Le tribunal admet que la fermeture de l’espace aérien constitue un cas de force majeure, celle-ci cessant à la réouverture des frontières. Le délai de recours était de trois mois après cette date, expirant ainsi le 10 juin 2022. Constatant que la requête a été déposée le 20 septembre 2022, il ne peut que conclure à son irrecevabilité, les décisions notifiées comportant les mentions légales prévues par la Charte de l’assuré social. Ceci pour les huit premières décisions prises.
La dernière, datant du 9 juin 2022, ne comportant pas, cependant, ces mentions, le délai de recours n’a pas commencé à courir, ce qui rend la requête du 20 septembre 2022 recevable.

Quant au fondement, le tribunal examine les articles 10 et 11 de la Convention générale sur la sécurité sociale entre le Royaume de Belgique et le Royaume du Maroc du 24 juin 1968 et l’Arrangement administratif du 18 février 2014. Il en reprend les dispositions pertinentes.

Sur le plan de la preuve, il rappelle les obligations des parties, étant l’article 870 du Code judiciaire ainsi que les articles 8.4, al. 3 et 8.6 du nouveau Code civil.

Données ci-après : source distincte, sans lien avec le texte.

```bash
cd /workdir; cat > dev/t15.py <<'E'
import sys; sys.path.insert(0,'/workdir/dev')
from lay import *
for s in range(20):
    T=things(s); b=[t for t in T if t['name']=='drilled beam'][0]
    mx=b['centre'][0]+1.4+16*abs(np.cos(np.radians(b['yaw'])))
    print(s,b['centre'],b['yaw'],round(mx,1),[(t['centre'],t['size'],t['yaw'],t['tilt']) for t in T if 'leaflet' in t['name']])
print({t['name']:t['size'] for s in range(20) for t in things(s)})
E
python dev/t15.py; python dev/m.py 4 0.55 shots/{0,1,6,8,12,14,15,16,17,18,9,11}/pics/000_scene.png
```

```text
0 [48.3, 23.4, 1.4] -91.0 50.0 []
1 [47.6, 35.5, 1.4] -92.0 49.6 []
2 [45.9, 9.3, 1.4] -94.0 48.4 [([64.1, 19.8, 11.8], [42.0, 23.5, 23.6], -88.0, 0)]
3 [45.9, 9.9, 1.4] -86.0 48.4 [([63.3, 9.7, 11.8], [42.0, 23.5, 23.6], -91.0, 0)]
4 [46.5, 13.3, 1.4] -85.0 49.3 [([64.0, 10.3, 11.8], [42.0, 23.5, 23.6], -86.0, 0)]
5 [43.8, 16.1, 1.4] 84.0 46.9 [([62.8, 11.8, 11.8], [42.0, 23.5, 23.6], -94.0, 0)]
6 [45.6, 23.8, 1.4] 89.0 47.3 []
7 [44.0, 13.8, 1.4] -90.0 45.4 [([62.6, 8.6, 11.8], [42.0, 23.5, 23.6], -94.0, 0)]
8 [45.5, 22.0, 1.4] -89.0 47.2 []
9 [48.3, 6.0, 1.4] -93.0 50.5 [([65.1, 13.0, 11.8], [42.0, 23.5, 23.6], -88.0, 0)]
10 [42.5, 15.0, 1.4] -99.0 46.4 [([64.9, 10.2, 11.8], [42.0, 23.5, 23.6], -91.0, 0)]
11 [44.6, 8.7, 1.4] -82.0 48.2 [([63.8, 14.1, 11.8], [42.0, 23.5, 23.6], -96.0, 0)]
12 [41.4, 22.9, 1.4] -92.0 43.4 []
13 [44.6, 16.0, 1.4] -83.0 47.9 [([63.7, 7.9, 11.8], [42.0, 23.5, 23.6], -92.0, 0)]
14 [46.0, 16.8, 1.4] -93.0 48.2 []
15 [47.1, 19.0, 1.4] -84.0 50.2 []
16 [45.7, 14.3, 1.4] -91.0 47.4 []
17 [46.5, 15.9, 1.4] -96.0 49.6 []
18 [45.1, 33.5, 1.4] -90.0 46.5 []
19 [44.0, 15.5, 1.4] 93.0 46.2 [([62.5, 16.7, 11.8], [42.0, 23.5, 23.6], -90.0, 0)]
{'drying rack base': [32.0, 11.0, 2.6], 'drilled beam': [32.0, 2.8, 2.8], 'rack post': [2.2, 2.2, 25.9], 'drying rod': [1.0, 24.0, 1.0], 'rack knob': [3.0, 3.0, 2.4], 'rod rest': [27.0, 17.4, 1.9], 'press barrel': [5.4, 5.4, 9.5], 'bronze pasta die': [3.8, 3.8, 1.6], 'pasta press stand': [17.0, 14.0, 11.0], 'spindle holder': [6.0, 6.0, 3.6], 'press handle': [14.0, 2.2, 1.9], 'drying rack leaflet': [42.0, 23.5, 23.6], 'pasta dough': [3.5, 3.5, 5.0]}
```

Le tribunal ne peut que conclure que la procédure n’a pas été respectée, les formulaires prévus par l’Arrangement administratif n’ayant pas été transmis. Il relève cependant les « efforts pour régulariser la procédure » du demandeur, sur la base des courriers successifs transmis exigeant le document BM111. Il note que ce n’est que le 17 mars 2022 qu’a été exigé le (bon) document BM116, document qui, malgré la démarche spéciale que l’intéressé a faite en retournant au Maroc, n’a pas été rempli par les autorités marocaines, s’agissant alors de faire un rapport rétroactif et l’état de santé et d’incapacité de l’intéressé pendant la période litigieuse ne pouvant plus être constaté.

Il conclut dès lors au non-fondement de la demande relative aux indemnités, au motif du non-respect de la procédure.

Cependant, relevant ici que l’affaire a été examinée lors de six audiences, il retient que la Charte de l’assuré social n’a pas été respectée, en ses articles 3, 4 et 6, relatifs aux obligations d’information et de conseil des institutions de sécurité sociale, ainsi qu’à celle leur imposant d’utiliser dans leurs rapports avec l’assuré social, quelle qu’en soit la forme, un langage compréhensible pour le public.

Il y a dès lors une faute extra-contractuelle (le tribunal rappelant que celle-ci consiste en un manquement soit à une règle légale imposant ou interdisant un comportement déterminé soit à la norme générale de prudence), les courriers prêtant à confusion et n’étant pas rédigés dans un langage suffisamment compréhensible et l’exigence du document BM111 étant erronée.

La faute est dès lors retenue – l’incapacité en elle-même n’étant pas remise en cause – et l’intéressé a subi un dommage spécifique. Le tribunal retient que celui-ci consiste en la perte certaine d’un avantage probable, étant qu’il y a une perte d’une chance d’être indemnisé (renvoyant à Cass., 28 janvier 2021, C. 18.0341. F). Conformément à l’avis du ministère public, le dommage est évalué à 75 % du montant des indemnités d’incapacité.